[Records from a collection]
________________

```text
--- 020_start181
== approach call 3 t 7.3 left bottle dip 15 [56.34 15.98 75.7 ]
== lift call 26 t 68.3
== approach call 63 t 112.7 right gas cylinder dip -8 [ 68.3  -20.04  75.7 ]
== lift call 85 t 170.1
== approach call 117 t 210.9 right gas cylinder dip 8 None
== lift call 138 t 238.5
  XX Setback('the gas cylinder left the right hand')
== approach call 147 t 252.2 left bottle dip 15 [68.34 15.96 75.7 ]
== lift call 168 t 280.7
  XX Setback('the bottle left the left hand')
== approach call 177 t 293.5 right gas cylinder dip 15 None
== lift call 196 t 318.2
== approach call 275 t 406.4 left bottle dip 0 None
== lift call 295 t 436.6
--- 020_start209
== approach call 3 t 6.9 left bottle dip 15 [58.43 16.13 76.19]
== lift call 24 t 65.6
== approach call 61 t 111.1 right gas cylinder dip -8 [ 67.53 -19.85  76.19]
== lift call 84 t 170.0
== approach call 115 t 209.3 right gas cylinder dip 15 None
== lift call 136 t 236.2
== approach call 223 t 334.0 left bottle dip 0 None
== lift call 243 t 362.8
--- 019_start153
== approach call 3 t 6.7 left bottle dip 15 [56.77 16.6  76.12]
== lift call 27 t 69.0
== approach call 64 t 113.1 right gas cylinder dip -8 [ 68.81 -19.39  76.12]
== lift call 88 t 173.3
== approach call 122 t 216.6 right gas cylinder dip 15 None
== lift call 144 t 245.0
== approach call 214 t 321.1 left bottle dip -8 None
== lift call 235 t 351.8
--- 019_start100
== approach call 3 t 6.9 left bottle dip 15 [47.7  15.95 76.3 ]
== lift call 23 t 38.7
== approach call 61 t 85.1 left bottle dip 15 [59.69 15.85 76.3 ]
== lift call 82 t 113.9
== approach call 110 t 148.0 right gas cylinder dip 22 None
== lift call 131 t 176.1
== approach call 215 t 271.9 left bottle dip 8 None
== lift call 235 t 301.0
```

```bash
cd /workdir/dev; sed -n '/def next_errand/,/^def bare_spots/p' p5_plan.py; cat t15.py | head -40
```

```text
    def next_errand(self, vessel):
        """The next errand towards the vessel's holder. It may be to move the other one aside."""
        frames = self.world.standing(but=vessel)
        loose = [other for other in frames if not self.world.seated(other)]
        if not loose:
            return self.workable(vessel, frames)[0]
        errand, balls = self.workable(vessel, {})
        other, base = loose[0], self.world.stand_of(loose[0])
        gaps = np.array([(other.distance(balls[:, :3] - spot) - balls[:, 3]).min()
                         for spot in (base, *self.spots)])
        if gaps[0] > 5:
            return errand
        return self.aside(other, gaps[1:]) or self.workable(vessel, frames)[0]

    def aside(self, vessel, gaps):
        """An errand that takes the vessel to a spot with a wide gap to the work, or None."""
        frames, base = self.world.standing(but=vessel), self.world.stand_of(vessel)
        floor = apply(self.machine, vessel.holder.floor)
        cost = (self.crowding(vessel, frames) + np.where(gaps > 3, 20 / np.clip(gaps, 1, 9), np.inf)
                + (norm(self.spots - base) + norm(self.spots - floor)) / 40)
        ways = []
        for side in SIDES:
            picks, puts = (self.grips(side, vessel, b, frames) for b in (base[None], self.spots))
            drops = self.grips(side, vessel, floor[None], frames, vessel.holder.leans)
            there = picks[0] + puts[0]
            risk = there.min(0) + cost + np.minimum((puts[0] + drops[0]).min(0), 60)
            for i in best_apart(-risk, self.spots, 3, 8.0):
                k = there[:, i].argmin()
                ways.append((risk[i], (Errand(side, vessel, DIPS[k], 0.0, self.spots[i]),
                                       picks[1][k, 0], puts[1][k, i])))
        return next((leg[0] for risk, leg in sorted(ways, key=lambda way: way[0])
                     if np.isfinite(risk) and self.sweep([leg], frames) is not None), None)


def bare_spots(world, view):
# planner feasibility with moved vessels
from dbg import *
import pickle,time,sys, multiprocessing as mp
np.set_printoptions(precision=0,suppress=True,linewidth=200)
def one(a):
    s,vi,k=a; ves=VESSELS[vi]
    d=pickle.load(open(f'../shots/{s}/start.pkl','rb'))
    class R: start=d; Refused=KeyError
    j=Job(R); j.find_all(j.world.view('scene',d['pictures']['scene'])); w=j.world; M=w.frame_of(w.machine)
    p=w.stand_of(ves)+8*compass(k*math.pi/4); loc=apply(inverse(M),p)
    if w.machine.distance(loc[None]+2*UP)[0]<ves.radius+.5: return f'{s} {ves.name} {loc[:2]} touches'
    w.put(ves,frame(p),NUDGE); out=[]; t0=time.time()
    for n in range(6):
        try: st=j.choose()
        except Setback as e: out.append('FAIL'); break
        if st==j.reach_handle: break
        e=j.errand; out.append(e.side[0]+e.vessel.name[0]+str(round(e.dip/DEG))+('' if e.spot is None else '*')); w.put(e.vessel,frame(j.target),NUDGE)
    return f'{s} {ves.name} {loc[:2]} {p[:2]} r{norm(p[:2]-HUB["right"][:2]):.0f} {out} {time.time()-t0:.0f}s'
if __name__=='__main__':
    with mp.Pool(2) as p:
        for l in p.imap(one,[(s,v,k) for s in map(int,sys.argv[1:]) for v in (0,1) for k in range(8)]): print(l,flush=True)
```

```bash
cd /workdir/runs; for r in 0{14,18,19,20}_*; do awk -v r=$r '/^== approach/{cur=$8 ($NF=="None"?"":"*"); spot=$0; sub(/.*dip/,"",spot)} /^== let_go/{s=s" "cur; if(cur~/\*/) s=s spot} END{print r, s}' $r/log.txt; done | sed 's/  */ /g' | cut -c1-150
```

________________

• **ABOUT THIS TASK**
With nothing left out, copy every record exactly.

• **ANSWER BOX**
```text
--- 020_start181
== approach call 3 t 7.3 left bottle dip 15 [56.34 15.98 75.7 ]
== lift call 26 t 68.3
== approach call 63 t 112.7 right gas cylinder dip -8 [ 68.3  -20.04  75.7 ]
== lift call 85 t 170.1
== approach call 117 t 210.9 right gas cylinder dip 8 None
== lift call 138 t 238.5
  XX Setback('the gas cylinder left the right hand')
== approach call 147 t 252.2 left bottle dip 15 [68.34 15.96 75.7 ]
== lift call 168 t 280.7
  XX Setback('the bottle left the left hand')
== approach call 177 t 293.5 right gas cylinder dip 15 None
== lift call 196 t 318.2
== approach call 275 t 406.4 left bottle dip 0 None
== lift call 295 t 436.6
--- 020_start209
== approach call 3 t 6.9 left bottle dip 15 [58.43 16.13 76.19]
== lift call 24 t 65.6
== approach call 61 t 111.1 right gas cylinder dip -8 [ 67.53 -19.85  76.19]
== lift call 84 t 170.0
== approach call 115 t 209.3 right gas cylinder dip 15 None
== lift call 136 t 236.2
== approach call 223 t 334.0 left bottle dip 0 None
== lift call 243 t 362.8
--- 019_start153
== approach call 3 t 6.7 left bottle dip 15 [56.77 16.6  76.12]
== lift call 27 t 69.0
== approach call 64 t 113.1 right gas cylinder dip -8 [ 68.81 -19.39  76.12]
== lift call 88 t 173.3
== approach call 122 t 216.6 right gas cylinder dip 15 None
== lift call 144 t 245.0
== approach call 214 t 321.1 left bottle dip -8 None
== lift call 235 t 351.8
--- 019_start100
== approach call 3 t 6.9 left bottle dip 15 [47.7  15.95 76.3 ]
== lift call 23 t 38.7
== approach call 61 t 85.1 left bottle dip 15 [59.69 15.85 76.3 ]
== lift call 82 t 113.9
== approach call 110 t 148.0 right gas cylinder dip 22 None
== lift call 131 t 176.1
== approach call 215 t 271.9 left bottle dip 8 None
== lift call 235 t 301.0
```

```bash
cd /workdir/dev; sed -n '/def next_errand/,/^def bare_spots/p' p5_plan.py; cat t15.py | head -40
```

```text
    def next_errand(self, vessel):
        """The next errand towards the vessel's holder. It may be to move the other one aside."""
        frames = self.world.standing(but=vessel)
        loose = [other for other in frames if not self.world.seated(other)]
        if not loose:
            return self.workable(vessel, frames)[0]
        errand, balls = self.workable(vessel, {})
        other, base = loose[0], self.world.stand_of(loose[0])
        gaps = np.array([(other.distance(balls[:, :3] - spot) - balls[:, 3]).min()
                         for spot in (base, *self.spots)])
        if gaps[0] > 5:
            return errand
        return self.aside(other, gaps[1:]) or self.workable(vessel, frames)[0]

    def aside(self, vessel, gaps):
        """An errand that takes the vessel to a spot with a wide gap to the work, or None."""
        frames, base = self.world.standing(but=vessel), self.world.stand_of(vessel)
        floor = apply(self.machine, vessel.holder.floor)
        cost = (self.crowding(vessel, frames) + np.where(gaps > 3, 20 / np.clip(gaps, 1, 9), np.inf)
                + (norm(self.spots - base) + norm(self.spots - floor)) / 40)
        ways = []
        for side in SIDES:
            picks, puts = (self.grips(side, vessel, b, frames) for b in (base[None], self.spots))
            drops = self.grips(side, vessel, floor[None], frames, vessel.holder.leans)
            there = picks[0] + puts[0]
            risk = there.min(0) + cost + np.minimum((puts[0] + drops[0]).min(0), 60)
            for i in best_apart(-risk, self.spots, 3, 8.0):
                k = there[:, i].argmin()
                ways.append((risk[i], (Errand(side, vessel, DIPS[k], 0.0, self.spots[i]),
                                       picks[1][k, 0], puts[1][k, i])))
        return next((leg[0] for risk, leg in sorted(ways, key=lambda way: way[0])
                     if np.isfinite(risk) and self.sweep([leg], frames) is not None), None)


def bare_spots(world, view):
# planner feasibility with moved vessels
from dbg import *
import pickle,time,sys, multiprocessing as mp
np.set_printoptions(precision=0,suppress=True,linewidth=200)
def one(a):
    s,vi,k=a; ves=VESSELS[vi]
    d=pickle.load(open(f'../shots/{s}/start.pkl','rb'))
    class R: start=d; Refused=KeyError
    j=Job(R); j.find_all(j.world.view('scene',d['pictures']['scene'])); w=j.world; M=w.frame_of(w.machine)
    p=w.stand_of(ves)+8*compass(k*math.pi/4); loc=apply(inverse(M),p)
    if w.machine.distance(loc[None]+2*UP)[0]<ves.radius+.5: return f'{s} {ves.name} {loc[:2]} touches'
    w.put(ves,frame(p),NUDGE); out=[]; t0=time.time()
    for n in range(6):
        try: st=j.choose()
        except Setback as e: out.append('FAIL'); break
        if st==j.reach_handle: break
        e=j.errand; out.append(e.side[0]+e.vessel.name[0]+str(round(e.dip/DEG))+('' if e.spot is None else '*')); w.put(e.vessel,frame(j.target),NUDGE)
    return f'{s} {ves.name} {loc[:2]} {p[:2]} r{norm(p[:2]-HUB["right"][:2]):.0f} {out} {time.time()-t0:.0f}s'
if __name__=='__main__':
    with mp.Pool(2) as p:
        for l in p.imap(one,[(s,v,k) for s in map(int,sys.argv[1:]) for v in (0,1) for k in range(8)]): print(l,flush=True)
```

```bash
cd /workdir/runs; for r in 0{14,18,19,20}_*; do awk -v r=$r '/^== approach/{cur=$8 ($NF=="None"?"":"*"); spot=$0; sub(/.*dip/,"",spot)} /^== let_go/{s=s" "cur; if(cur~/\*/) s=s spot} END{print r, s}' $r/log.txt; done | sed 's/  */ /g' | cut -c1-150
```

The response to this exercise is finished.